From these µ-XRF scans, it is possible to compare the amount of Zn within the various tissues. Analysis of the data from the µ-XRF scans showed that normalized counts for Zn in the NGTs was on average approx. five times higher than the cuticular areas (including cuticle, stomata and the rest of the trichome areas) after 15 min and approx. nine times higher than the cuticular areas after 6 h (Fig. S5). As noted earlier, the NGTs accounted for approx. 17 % of the leaf area, and hence after exposure for 6 h, it is estimated that the total Zn accumulation in the NGTs was 1.9-fold higher than the Zn that accumulated in the cuticular tissues between the NGTs.

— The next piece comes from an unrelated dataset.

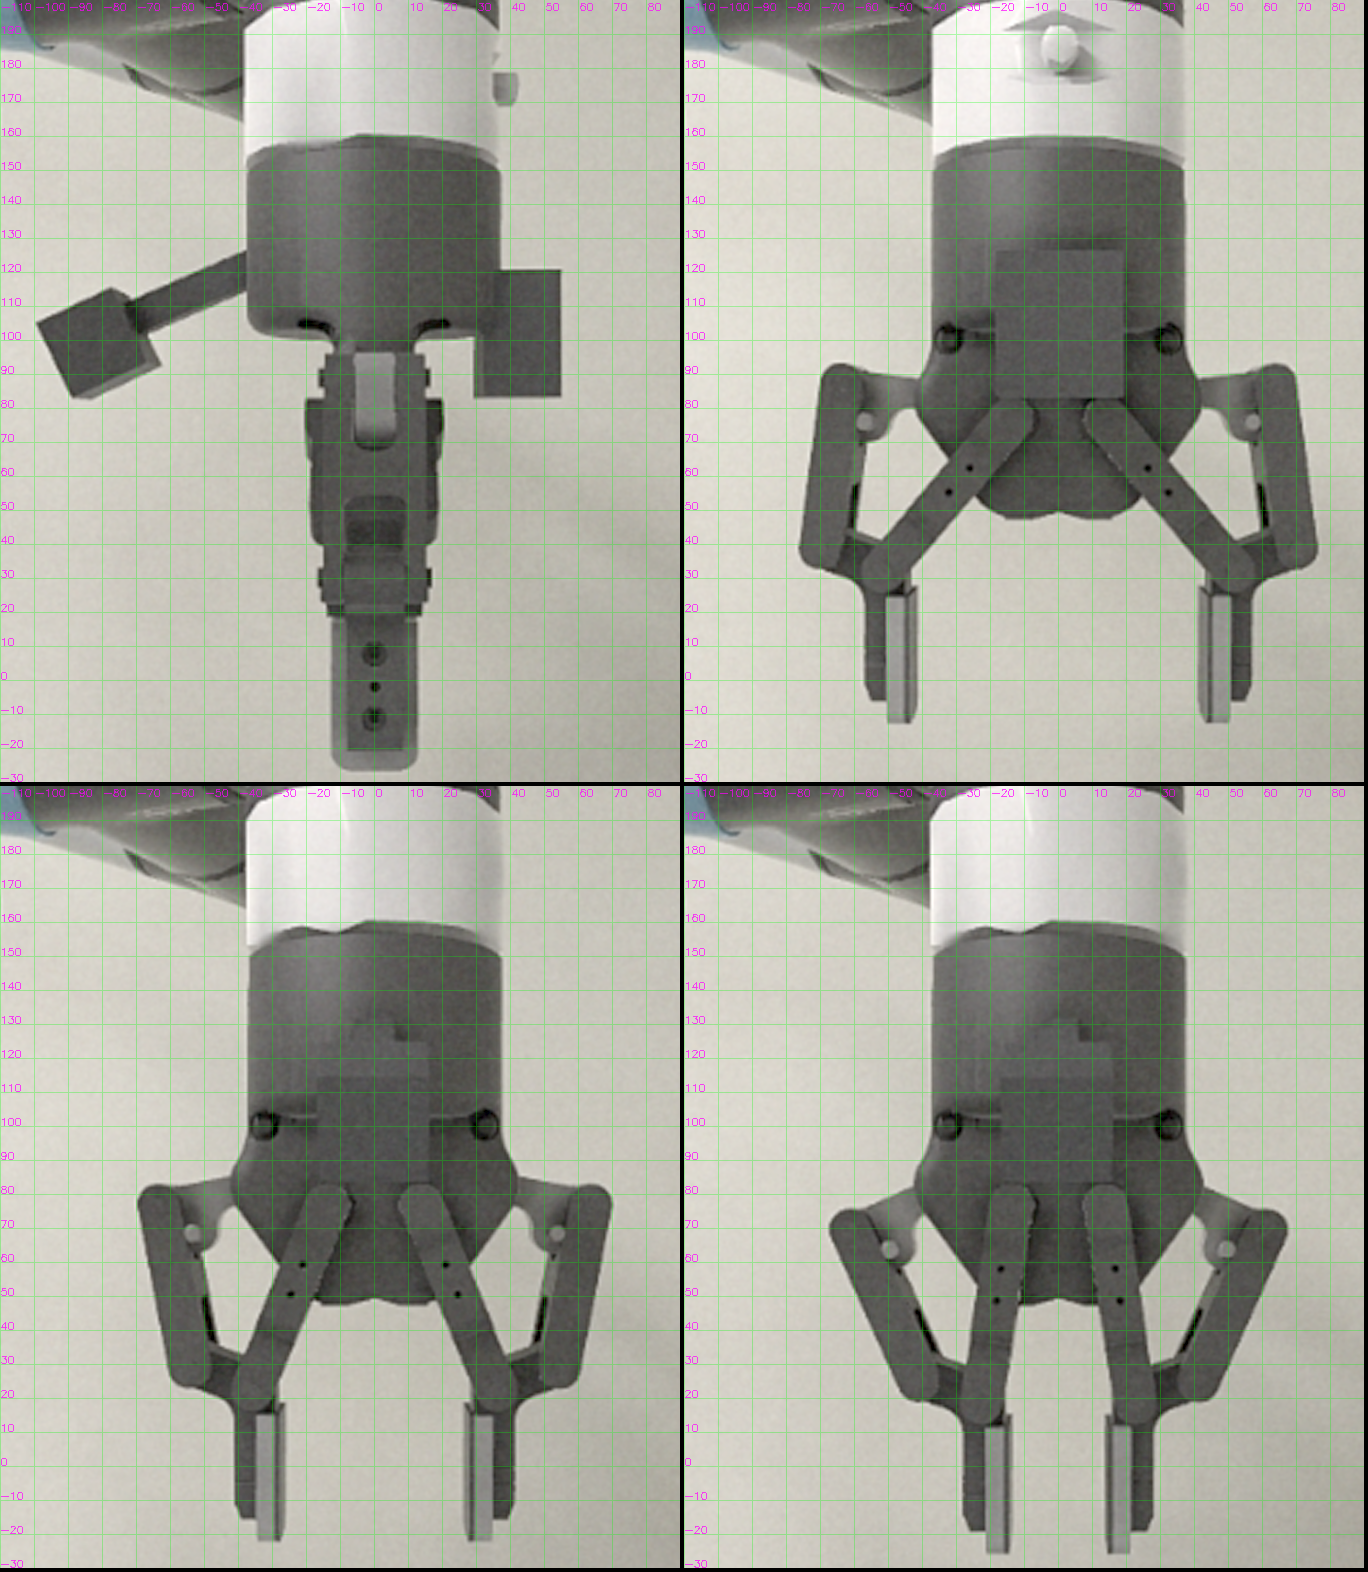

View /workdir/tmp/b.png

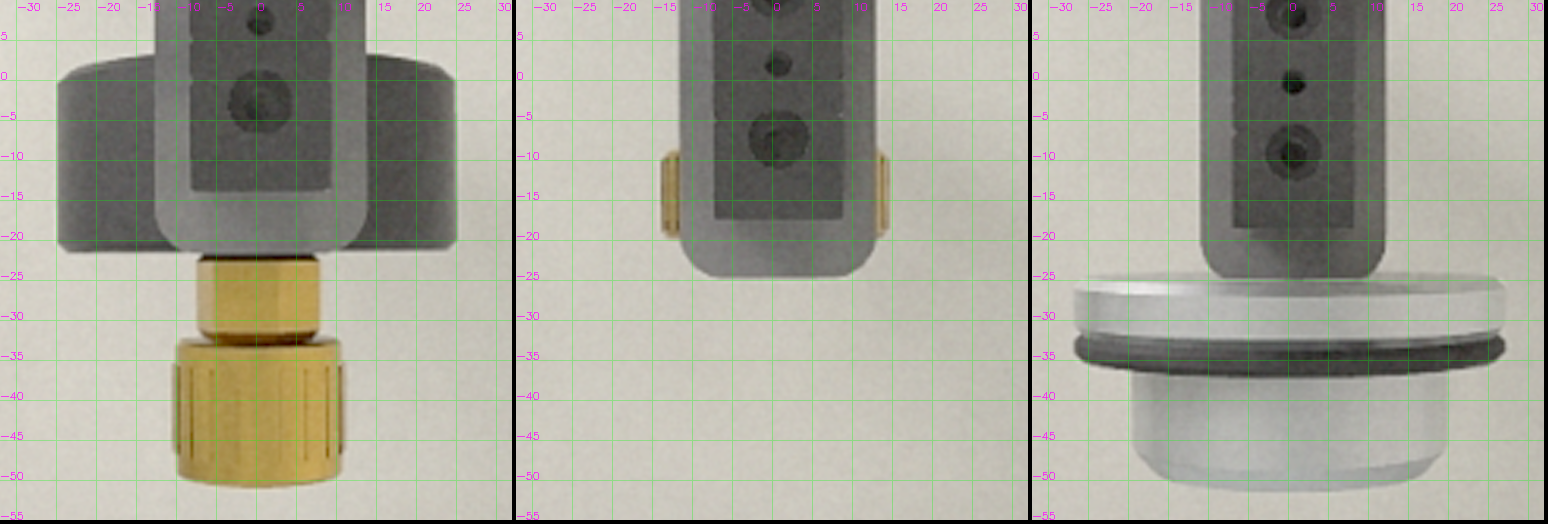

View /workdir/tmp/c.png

Of particular interest, it is known that BSEs generally connect the NGTs on opposite sides of the leaf (Fig. 1), with the µ-XRF analyses of cross-sections appearing to show that Zn moved readily from the NGT through the BSEs to the opposite leaf surface (Fig. 5B). Given (1) the penetrating nature of X-rays, and (2) that the sections examined by µ-XRF were 150 µm thick (approx. 10 cellular layers, see Fig. 1), the exact cellular and subcellular distribution of Zn is not clear from the µ-XRF analyses.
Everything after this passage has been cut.